When Lasantha Wickrematunga was murdered by a death squad in Colombo, he left behind a posthumous editorial that provided 'good copy'. His erudite spouse spoke with feeling at the UNESCO ceremony on World Press Freedom Day. There was no language barrier for the Southasian elites. But when there was so little play of the passing of Lasantha, what can we say for other fine journalists that were murdered in the districts and provinces, such as Uma Singh of Janakpur? There is a clear absence of bonding across borders, even among those in the same arena with the same challenges.

This goes beyond activism for democracy, pluralism, media freedom and civil rights. It means developing conditions wherein the Dhaka professor begins to feel outrage when the Bihari (from Bihar, not the camps in Bangladesh) is attacked by the supposed bhumiputras of Maharashtra. It can also refer to crossborder empathy for a range of issues as diverse as farmer suicides, the nonsense of SEZs, sea-level rise or the cultural desecration of hallowed sites.

Consider that the Sakyamuni Buddha was a historical figure who was born, lived and preached in the Ganga plain, in present-day Nepal, Bihar and Uttar Pradesh. The Kushan civilisation was the first to develop iconography related to the Buddha, in the present-day Pashtun and other regions of NWFP and Afghanistan.
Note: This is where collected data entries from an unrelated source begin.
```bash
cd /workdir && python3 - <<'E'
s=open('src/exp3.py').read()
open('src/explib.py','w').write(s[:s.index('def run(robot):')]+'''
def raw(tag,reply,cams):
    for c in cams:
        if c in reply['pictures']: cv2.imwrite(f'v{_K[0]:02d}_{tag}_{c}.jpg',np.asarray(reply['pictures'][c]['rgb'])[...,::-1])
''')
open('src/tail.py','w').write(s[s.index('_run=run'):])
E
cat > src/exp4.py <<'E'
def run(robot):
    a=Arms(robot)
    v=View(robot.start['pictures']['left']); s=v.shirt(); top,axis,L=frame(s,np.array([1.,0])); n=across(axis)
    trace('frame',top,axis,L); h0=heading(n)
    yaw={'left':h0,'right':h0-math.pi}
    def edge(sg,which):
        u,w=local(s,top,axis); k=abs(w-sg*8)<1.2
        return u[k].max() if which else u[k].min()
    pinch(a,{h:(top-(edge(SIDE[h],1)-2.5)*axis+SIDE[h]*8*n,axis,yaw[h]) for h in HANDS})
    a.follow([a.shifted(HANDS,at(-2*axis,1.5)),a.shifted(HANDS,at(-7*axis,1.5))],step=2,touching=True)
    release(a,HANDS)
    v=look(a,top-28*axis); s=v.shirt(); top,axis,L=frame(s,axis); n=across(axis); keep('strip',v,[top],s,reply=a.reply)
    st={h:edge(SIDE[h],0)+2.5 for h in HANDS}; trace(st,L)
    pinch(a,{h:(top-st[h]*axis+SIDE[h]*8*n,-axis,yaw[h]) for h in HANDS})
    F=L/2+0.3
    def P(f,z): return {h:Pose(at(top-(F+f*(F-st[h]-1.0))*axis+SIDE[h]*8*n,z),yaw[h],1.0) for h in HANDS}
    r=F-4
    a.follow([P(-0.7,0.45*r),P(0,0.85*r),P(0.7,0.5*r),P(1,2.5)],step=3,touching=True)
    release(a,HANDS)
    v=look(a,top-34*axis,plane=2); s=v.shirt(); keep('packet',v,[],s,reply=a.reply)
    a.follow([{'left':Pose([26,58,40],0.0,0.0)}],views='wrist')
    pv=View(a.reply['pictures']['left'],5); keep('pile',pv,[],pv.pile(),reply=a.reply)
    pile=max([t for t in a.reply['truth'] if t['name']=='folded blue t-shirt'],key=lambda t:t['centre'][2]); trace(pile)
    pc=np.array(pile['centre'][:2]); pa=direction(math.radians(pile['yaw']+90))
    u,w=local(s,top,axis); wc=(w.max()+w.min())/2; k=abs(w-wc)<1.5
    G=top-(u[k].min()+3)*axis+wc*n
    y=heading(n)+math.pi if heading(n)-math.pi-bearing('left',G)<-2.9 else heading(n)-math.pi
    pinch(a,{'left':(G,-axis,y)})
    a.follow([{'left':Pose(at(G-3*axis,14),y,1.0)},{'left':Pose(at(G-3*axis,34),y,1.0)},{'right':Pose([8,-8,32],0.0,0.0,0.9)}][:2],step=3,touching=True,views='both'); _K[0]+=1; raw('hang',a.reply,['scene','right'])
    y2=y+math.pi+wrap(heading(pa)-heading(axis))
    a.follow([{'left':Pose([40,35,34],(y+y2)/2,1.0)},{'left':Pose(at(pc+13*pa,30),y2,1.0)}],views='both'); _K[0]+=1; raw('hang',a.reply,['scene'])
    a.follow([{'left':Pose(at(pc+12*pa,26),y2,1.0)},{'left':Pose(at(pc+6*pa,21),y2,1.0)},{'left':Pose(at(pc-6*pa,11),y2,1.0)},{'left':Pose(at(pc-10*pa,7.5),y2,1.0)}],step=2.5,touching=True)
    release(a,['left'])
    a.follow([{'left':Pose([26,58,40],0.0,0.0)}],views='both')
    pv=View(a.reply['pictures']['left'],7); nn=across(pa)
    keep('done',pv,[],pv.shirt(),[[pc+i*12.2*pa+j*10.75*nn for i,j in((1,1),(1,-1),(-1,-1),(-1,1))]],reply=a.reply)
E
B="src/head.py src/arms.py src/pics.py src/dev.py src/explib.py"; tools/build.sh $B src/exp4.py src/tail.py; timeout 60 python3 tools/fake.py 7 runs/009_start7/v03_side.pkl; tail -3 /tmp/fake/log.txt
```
No matter that you may be Muslim, Hindu, Christian or agnostic, did you feel the emptiness that came from utter outrage when the Bamiyan Buddhas were blasted by the Taliban in 2001, after having stood strong on the rock conglomerate cliffs for a millennia and a half? And did you know that the Pakistani Taliban in 2007 gouged the face of the great Buddha of Swat (pic), a massive seventh-century Gandhara-era Sakyamuni in meditation mudra?

This is not about absence of empathy. Empathy implies thinking on behalf of someone else. When the Tamil civilian dies in crossfire, when the Pashtun householder is victimised by a drone, or when the gun battles rage in Swat – or when a Buddha statue is razed – we must feel these as personal losses, as personal desecrations.

Apparently, we do not. And we will not really be 'Southasian', under one regional roof, until we do.